Justin Schmitz

(American, b. 1981; resides in Chicago, IL)

Justin Schmitz’s series, In the Mist, is a five-year long documentation of the Airsoft gaming world that more broadly investigates white adolescent youth culture. Airsoft is a live-action simulation of first-person shooter video games that have gained popularity in the last two decades. In Schmitz’s images, players enact missions and scenarios with realistic weaponry and military fatigues in a forest landscape, blurring the lines between fantasy and reality. Young men  resemble actual soldiers in combat—their skillsets appearing applicable to war or conflict—while others are less convincing, appearing in obvious costume and enacting seemingly innocent play with fake guns.
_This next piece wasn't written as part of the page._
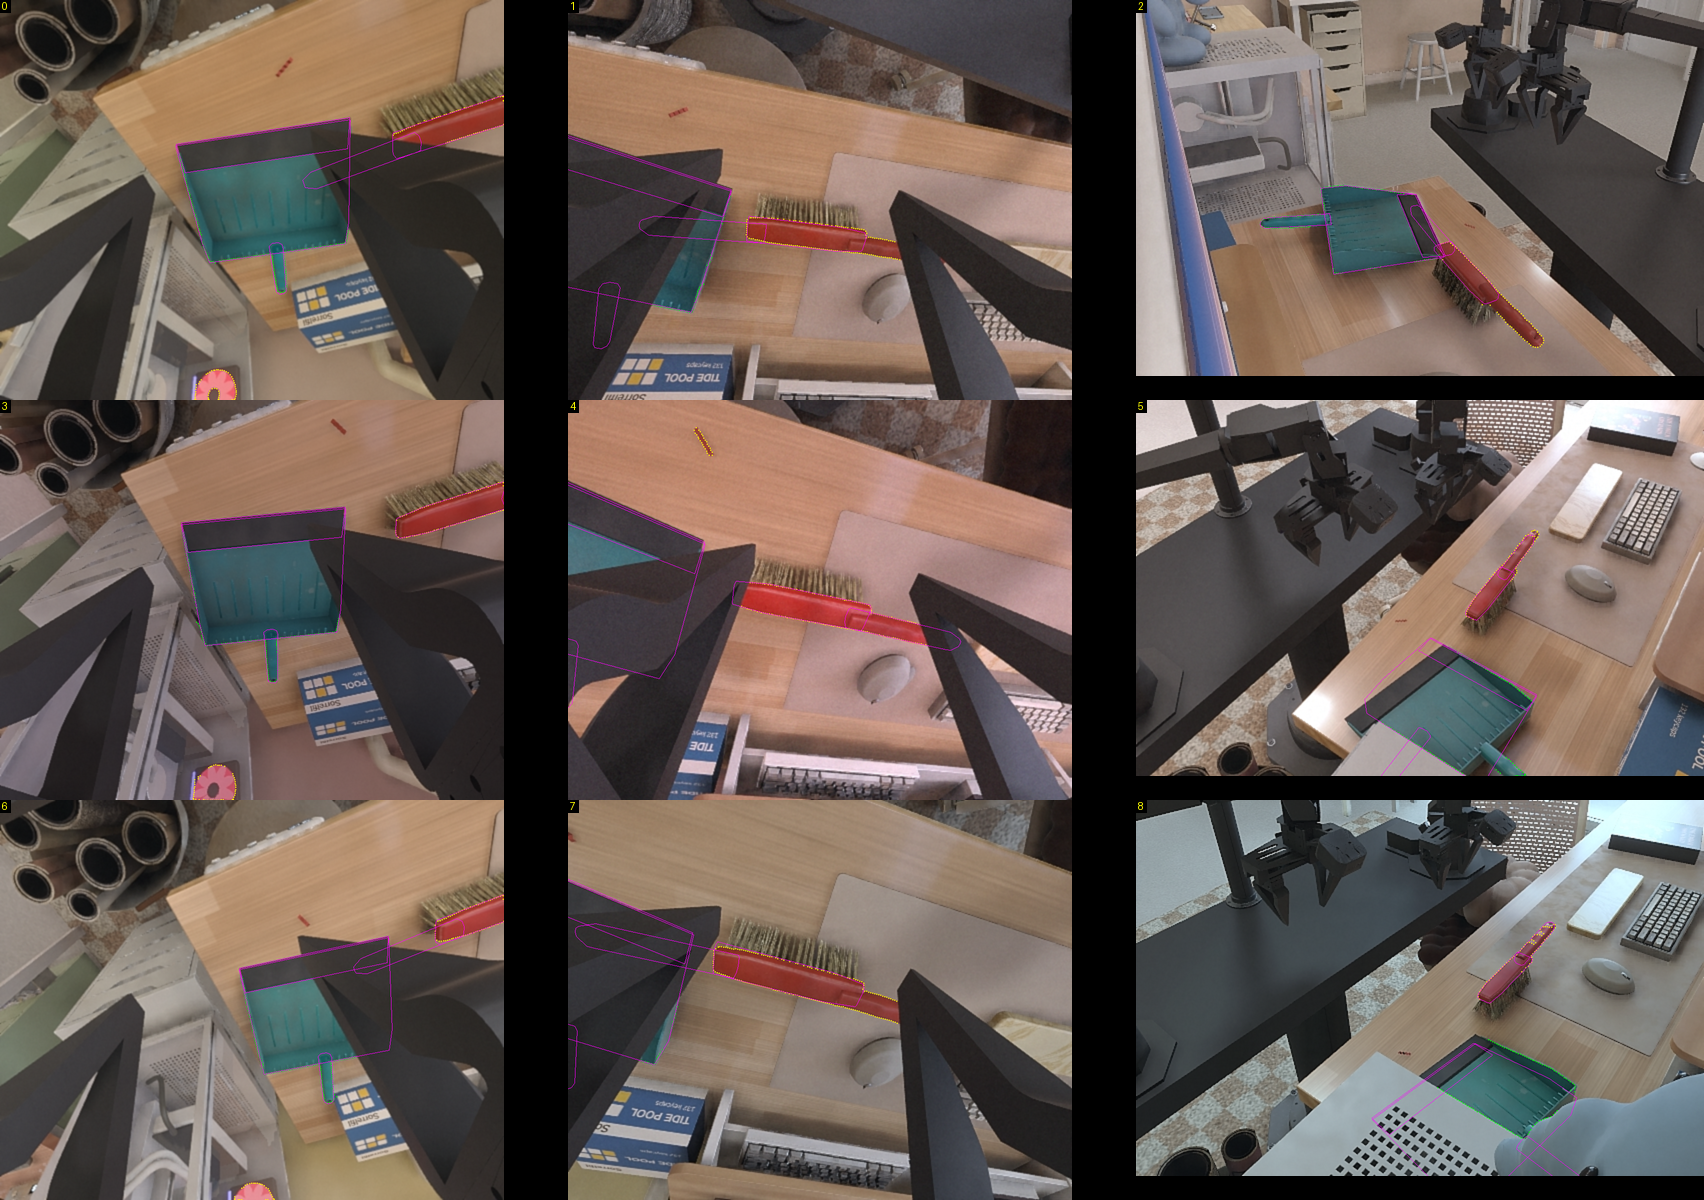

Schmitz questions how the game affects the players’ senses of justice and compassion toward others,  and how they will interact with society when they are no longer young men. 

 

Justin Schmitz completed a BFA in Photography at Columbia College Chicago in 2004 and his MFA from Yale University in 2013. His work has been included in group exhibitions at the Salina Art Center, Salina, KS (2021); Athica Contemporary Art Center, Athens, GA (2013); Aperture Foundation, NY (2013); and the Evanston Arts Center, Illinois (2006); among many others.

 

https://justinschmitzphotography.com

 

Past Portfolio

Justin Schmitz’s photographs investigate various facets of youth culture in the Midwest. In his most recent series, Mosh, he focuses on teenagers who join in mosh pits at hardcore punk concerts, in which audience members dance by pushing or slamming into each other. Schmitz states, “My subjects use the mosh pit as a platform to release the hostility and aggression they identify with in the music. These images are the aesthetic interpretation of my subject’s violent expression.” A selection of the photographs in the series freeze one or two dancers mid-motion, using a bright flash to frame them against a backdrop of darkness. By isolating individual figures from the crowd Schmitz accentuates the extreme physicality of their gestures and the force of their expressions. He also undermines the perception of the mosh pit as a violent group muddle, replacing it with a vision of a cathartic personal space. Schmitz accompanies the action shots with formal portraits of the concertgoers, who pose for him away from the mosh pit. Photographing them at an intimate distance from a frontal perspective and using the same blacked-out background, Schmitz draws our attention to the clothes they wear and how they carry themselves, and to the similarities and differences between them. The portraits also act as an invitation to look the young hardcore music fans in the eye. The hostility and aggression that Schmitz speaks of seems largely absent in the individual faces, underlining how these feelings are let loose, and perhaps reside, in the mosh pit.